Immer mehr Menschen kehren der Kirche den Rücken – das belastet zum einen die Finanzen und hat zum anderen eine Debatte über die noch immer gezahlten Staatsleistungen ausgelöst.
Jedes Jahr treten Hunderttausende aus der katholischen Kirche aus – und das belastet zunehmend auch die Finanzen. „Wir merken einfach, dass diese Konsequenzen sich in den Diözesen jetzt finanziell sehr deutlich zeigen“, sagte die Generalsekretärin der Deutschen Bischofskonferenz, Beate Gilles, zum Auftakt der viertägigen Herbstvollversammlung der Bischöfe in Fulda.

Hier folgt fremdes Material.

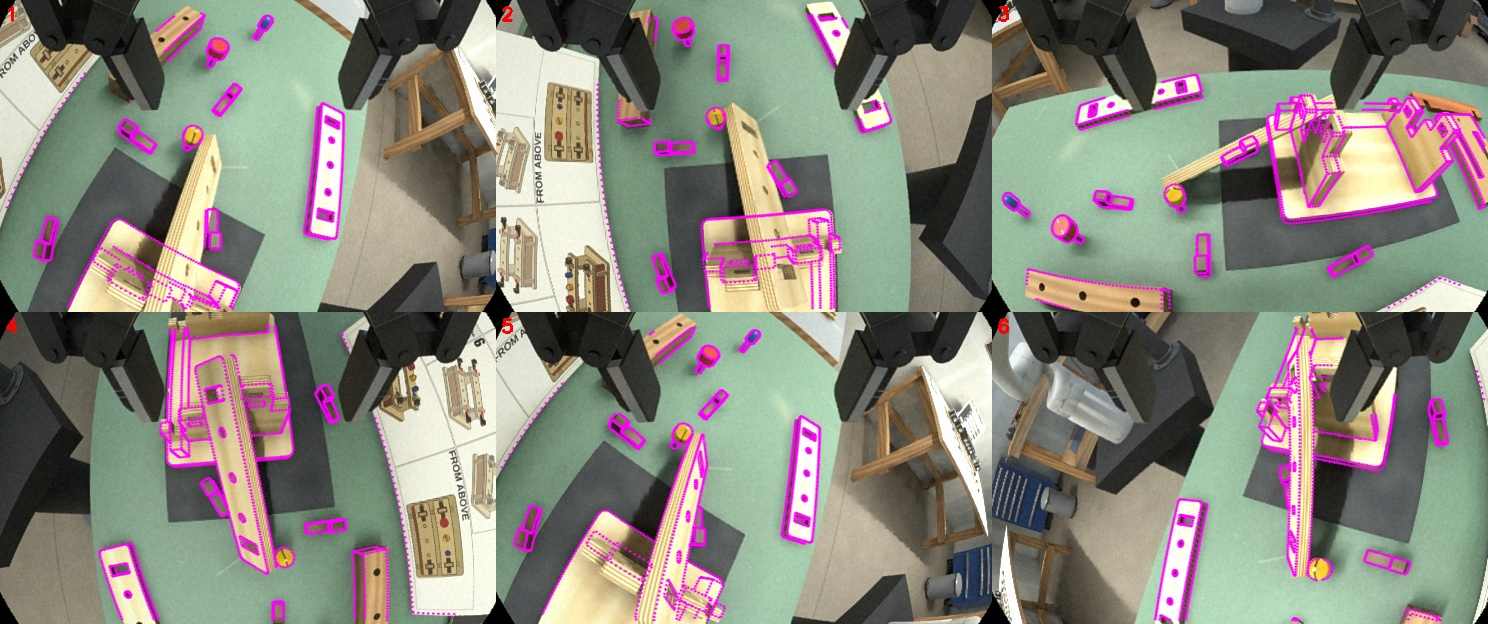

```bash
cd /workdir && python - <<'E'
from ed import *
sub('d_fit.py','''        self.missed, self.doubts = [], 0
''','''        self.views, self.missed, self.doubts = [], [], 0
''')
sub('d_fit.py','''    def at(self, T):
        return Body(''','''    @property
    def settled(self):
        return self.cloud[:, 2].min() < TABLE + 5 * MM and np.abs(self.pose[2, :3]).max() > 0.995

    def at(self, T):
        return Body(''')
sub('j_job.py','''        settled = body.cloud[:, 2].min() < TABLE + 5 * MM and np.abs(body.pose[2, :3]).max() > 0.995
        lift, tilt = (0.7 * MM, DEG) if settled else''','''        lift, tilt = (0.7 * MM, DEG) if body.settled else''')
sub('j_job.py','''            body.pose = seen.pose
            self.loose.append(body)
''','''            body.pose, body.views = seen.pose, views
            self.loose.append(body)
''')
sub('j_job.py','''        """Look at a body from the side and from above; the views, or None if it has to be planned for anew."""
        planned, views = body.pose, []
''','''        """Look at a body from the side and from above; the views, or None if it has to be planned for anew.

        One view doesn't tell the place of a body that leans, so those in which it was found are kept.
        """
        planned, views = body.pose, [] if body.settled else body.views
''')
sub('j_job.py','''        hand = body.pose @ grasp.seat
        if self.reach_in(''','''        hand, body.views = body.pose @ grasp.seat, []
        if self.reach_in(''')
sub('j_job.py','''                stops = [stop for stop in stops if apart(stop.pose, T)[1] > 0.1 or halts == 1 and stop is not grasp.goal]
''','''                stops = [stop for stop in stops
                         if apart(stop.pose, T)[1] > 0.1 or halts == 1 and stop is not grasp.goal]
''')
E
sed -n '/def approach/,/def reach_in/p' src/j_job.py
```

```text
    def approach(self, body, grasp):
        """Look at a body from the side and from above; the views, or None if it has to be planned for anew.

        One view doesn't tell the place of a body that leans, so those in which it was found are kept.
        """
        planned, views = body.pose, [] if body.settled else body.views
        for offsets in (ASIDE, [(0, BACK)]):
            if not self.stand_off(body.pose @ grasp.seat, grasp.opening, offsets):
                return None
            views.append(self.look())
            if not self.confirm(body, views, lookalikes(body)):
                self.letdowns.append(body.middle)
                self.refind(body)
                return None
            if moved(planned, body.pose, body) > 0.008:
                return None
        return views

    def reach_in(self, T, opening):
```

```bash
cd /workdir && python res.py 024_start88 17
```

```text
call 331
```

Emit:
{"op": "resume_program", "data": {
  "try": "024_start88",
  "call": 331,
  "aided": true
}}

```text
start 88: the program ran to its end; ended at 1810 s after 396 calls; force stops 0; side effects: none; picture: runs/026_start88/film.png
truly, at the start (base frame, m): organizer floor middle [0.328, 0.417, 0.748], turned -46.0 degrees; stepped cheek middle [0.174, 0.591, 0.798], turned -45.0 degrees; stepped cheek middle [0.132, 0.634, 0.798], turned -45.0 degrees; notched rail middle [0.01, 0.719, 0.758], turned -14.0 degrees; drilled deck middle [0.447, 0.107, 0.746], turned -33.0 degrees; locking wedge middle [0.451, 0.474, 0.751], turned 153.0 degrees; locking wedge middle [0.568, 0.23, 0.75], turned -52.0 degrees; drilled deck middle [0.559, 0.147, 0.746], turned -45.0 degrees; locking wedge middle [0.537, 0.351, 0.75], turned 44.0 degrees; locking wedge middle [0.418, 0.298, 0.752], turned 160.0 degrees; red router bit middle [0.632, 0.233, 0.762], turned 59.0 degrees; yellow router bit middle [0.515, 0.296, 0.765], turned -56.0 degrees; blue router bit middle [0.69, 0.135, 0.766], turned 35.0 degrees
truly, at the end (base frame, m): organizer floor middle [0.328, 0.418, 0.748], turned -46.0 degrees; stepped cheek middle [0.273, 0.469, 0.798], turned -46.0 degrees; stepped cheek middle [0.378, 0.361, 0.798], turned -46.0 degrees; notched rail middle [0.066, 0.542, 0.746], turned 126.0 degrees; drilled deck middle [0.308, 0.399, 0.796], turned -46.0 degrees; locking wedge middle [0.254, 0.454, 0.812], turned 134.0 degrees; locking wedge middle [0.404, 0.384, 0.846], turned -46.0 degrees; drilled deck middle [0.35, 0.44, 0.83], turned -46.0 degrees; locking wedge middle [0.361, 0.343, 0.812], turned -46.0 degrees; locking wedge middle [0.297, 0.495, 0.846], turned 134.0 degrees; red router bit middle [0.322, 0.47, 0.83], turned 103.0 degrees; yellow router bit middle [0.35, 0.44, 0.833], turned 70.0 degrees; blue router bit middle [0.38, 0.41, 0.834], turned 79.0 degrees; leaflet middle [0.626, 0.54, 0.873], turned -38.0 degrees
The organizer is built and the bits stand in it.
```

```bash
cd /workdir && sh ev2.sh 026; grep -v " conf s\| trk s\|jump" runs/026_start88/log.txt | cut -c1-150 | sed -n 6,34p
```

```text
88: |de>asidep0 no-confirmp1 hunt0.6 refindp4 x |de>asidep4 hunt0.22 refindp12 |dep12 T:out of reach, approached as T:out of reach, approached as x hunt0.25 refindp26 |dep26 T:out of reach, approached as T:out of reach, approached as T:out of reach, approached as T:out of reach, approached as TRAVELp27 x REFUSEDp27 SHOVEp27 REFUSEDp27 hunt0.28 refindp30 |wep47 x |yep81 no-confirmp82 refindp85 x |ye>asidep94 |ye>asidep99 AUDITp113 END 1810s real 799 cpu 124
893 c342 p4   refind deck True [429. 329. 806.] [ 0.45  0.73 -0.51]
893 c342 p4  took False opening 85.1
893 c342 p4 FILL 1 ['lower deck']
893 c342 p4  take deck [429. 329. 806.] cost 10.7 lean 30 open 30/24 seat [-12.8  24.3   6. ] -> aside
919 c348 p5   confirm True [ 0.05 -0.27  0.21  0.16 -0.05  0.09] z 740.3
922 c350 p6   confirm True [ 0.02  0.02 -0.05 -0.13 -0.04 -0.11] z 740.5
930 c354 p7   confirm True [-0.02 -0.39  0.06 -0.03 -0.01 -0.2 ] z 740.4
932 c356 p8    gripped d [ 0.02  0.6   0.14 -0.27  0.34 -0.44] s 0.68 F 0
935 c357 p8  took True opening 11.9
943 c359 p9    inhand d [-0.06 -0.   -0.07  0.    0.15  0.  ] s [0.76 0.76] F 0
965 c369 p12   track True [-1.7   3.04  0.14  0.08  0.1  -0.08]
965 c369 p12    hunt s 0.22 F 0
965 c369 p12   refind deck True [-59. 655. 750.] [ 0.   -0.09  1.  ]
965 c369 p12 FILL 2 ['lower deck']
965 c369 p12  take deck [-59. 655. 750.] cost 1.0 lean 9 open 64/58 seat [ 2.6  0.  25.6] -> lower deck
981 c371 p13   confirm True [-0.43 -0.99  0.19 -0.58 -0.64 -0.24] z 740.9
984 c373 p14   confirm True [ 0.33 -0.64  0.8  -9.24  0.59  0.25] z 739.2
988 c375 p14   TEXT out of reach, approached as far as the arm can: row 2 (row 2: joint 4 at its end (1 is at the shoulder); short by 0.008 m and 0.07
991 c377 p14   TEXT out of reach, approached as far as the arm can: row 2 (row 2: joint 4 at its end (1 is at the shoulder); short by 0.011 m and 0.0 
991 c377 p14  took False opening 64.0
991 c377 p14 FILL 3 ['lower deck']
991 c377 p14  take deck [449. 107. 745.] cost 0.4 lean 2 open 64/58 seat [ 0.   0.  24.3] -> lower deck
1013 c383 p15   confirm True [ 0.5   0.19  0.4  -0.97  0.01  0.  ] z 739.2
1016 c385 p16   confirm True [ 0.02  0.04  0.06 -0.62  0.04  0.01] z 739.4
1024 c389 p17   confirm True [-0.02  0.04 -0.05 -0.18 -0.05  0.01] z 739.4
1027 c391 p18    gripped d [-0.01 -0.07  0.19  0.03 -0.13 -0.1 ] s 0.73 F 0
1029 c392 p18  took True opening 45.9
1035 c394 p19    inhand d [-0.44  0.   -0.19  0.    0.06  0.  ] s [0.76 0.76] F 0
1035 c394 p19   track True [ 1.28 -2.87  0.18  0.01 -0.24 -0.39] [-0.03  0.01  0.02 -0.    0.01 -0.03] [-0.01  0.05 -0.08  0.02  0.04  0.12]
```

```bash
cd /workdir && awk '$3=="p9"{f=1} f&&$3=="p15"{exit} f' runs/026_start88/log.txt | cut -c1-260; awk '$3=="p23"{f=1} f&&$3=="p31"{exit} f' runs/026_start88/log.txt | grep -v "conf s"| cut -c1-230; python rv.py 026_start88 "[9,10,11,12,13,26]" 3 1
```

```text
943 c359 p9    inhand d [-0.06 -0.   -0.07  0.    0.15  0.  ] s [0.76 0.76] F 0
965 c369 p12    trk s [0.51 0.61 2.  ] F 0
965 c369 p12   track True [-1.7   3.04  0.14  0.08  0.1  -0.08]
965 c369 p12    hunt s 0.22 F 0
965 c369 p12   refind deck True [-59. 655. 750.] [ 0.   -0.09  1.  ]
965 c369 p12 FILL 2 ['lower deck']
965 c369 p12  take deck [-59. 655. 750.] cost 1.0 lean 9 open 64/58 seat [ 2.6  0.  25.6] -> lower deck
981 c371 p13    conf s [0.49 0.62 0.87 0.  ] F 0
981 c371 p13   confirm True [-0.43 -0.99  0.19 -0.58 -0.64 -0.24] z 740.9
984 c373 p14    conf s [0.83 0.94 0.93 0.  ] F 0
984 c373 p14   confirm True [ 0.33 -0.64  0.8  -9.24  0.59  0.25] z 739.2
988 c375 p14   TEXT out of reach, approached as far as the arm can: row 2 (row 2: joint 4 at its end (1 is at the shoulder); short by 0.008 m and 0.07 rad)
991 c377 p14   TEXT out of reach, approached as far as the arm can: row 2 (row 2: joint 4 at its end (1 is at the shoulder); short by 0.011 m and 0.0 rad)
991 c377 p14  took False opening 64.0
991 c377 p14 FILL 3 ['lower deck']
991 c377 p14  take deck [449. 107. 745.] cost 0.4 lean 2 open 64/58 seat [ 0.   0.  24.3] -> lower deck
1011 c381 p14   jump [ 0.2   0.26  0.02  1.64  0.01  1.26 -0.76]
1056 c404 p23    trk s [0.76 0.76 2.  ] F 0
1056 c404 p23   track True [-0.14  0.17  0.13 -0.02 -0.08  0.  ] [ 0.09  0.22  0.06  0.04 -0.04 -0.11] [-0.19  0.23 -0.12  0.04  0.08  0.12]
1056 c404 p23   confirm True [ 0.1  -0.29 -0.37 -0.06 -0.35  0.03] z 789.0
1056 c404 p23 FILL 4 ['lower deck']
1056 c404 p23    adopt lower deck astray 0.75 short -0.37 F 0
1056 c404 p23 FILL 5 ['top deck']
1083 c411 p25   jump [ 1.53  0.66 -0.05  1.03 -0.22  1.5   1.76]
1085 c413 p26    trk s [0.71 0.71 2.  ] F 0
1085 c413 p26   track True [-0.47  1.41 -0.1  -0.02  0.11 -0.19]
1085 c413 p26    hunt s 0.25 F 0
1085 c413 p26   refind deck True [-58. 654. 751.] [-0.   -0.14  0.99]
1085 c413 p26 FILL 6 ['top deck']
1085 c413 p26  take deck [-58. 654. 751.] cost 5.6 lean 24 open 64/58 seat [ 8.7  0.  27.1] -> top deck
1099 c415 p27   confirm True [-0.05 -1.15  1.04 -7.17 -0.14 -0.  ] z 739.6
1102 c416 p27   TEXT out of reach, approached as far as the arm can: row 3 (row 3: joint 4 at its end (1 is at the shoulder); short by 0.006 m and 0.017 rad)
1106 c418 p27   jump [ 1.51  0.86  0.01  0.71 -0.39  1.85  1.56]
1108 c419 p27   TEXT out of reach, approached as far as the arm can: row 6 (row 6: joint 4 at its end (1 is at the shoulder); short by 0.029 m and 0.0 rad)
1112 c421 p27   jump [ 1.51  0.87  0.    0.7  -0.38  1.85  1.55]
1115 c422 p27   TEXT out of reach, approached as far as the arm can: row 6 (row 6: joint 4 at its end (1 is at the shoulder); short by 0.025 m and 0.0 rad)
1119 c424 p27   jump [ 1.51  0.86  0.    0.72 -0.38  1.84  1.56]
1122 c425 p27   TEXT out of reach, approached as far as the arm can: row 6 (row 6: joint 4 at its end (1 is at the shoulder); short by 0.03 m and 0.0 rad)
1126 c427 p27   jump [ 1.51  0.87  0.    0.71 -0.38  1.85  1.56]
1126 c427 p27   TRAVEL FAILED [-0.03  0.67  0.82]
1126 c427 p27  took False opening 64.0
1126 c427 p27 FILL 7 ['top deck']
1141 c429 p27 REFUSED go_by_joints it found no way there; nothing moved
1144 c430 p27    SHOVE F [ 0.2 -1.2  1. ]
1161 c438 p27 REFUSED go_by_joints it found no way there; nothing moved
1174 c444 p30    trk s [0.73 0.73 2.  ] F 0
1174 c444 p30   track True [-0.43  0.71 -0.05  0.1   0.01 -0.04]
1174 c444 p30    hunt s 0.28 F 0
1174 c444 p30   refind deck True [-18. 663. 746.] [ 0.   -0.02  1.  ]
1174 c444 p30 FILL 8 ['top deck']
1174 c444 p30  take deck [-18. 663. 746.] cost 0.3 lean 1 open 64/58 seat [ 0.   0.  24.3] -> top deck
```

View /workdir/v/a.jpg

Der Vorsitzende der Bischofskonferenz, Georg Bätzing, sagte, die hohe Zahl der Kirchenaustritte sei alarmierend. „Das ist ein Dauerthema“, so der Limburger Bischof. „Das kann uns nicht einfach unbesorgt lassen, ganz im Gegenteil, das muss uns wachrütteln. (…) Wir müssen uns alle der Frage stellen: Wie geht Glaube, katholische Kirche, Kirchenbindung mit Säkularität in einer liberalen Gesellschaft zusammen? Und wie geht es hoffentlich nicht immer weiter auseinander?“
Mehr als 400.000 Austritte
Allein im vergangenen Jahr waren in Deutschland mehr als 400.000 Menschen aus der katholischen Kirche ausgetreten – etwas weniger als im Negativrekord-Jahr 2022. Damals hatten mehr als eine halbe Million Menschen der Kirche den Rücken gekehrt. Nach den aktuell verfügbaren Zahlen gehören noch 20,3 Millionen Menschen der katholischen Kirche an. Die 20-Millionen-Marke könnte im laufenden Jahr aber erstmals unterschritten werden.
Auch angesichts der hohen Zahl an Austritten läuft derzeit eine Diskussion darüber, ob die sogenannten Staatsleistungen an die Kirche beendet werden sollten. Die katholische und die evangelische Kirche bekommen diese Zahlungen wegen der Enteignung deutscher Kirchen und Klöster Anfang des 19. Jahrhunderts im Rahmen der Säkularisierung. Außer Hamburg und Bremen zahlen deshalb alle Bundesländer eine jährliche Summe an die katholische und die evangelische Kirche. Zuletzt waren es bundesweit insgesamt rund 550 Millionen Euro pro Jahr.
Ampel will Gesetzentwurf vorlegen
Die Ampel-Koalition will noch im Herbst einen Gesetzentwurf zur langfristigen Abschaffung von Staatsleistungen an die Kirchen vorlegen, obwohl die Bundesländer das Projekt ablehnen. Die Reform soll so gestaltet werden, dass der Bundesrat nicht zustimmen müsste.
Bätzing sagte dazu, das Thema werde bei der Vollversammlung bis Donnerstag keine große Rolle spielen. „Wir sind gesprächsbereit, wir sind auch einbezogen in die Gespräche, aber wir sind nicht die Akteure“, stellte er klar. „Und deshalb kann es auch keinen Kompromissvorschlag unsererseits geben.“ Die Bischöfe seien offen für eine Lösung, diese müsse aber mit den Ländern und den Kirchen gut abgestimmt sein. „Nur in dieser Drehangel, glaube ich, ist da eine Lösung zu finden.“
Keine deutschen Frauen nach Rom
Ein wichtiges Thema für Katholiken ist derzeit die im nächsten Monat anstehende Weltsynode in Rom. Bätzing kritisiert, dass dazu keine Frauen aus Deutschland eingeladen worden sind. „Ich bedaure das sehr, dass keine Frau aus Deutschland berufen worden ist, zumal sich ja vieles nahegelegt hätte durch unsere gemeinsame Arbeit im Synodalen Weg, wo sich profilierte Personen, Frauen auch gezeigt hatten“, sagte er. Der Synodale Weg ist der Reformprozess der deutschen Katholiken, der im Vatikan viel Misstrauen hervorgerufen hatte.
Unter den 360 Teilnehmern der römischen Weltsynode sind erstmals auch katholische Laien, darunter etwa 50 Frauen. Die Deutsche Bischofskonferenz hatte auch Frauen aus Deutschland vorgeschlagen, darunter die Präsidentin des Zentralkomitees der deutschen Katholiken, Irme Stetter Karp. „Aber der Papst ist frei in seinen Berufungen, die er zusätzlich zu den gewählten Mitgliedern der Bischofskonferenzen beruft, und hat das bedauerlicherweise nicht getan“, sagte Bätzing. Die Weltsynode hatte im vergangenen Jahr erstmals getagt und soll Ende Oktober mit der zweiten Runde der Beratungen abgeschlossen werden.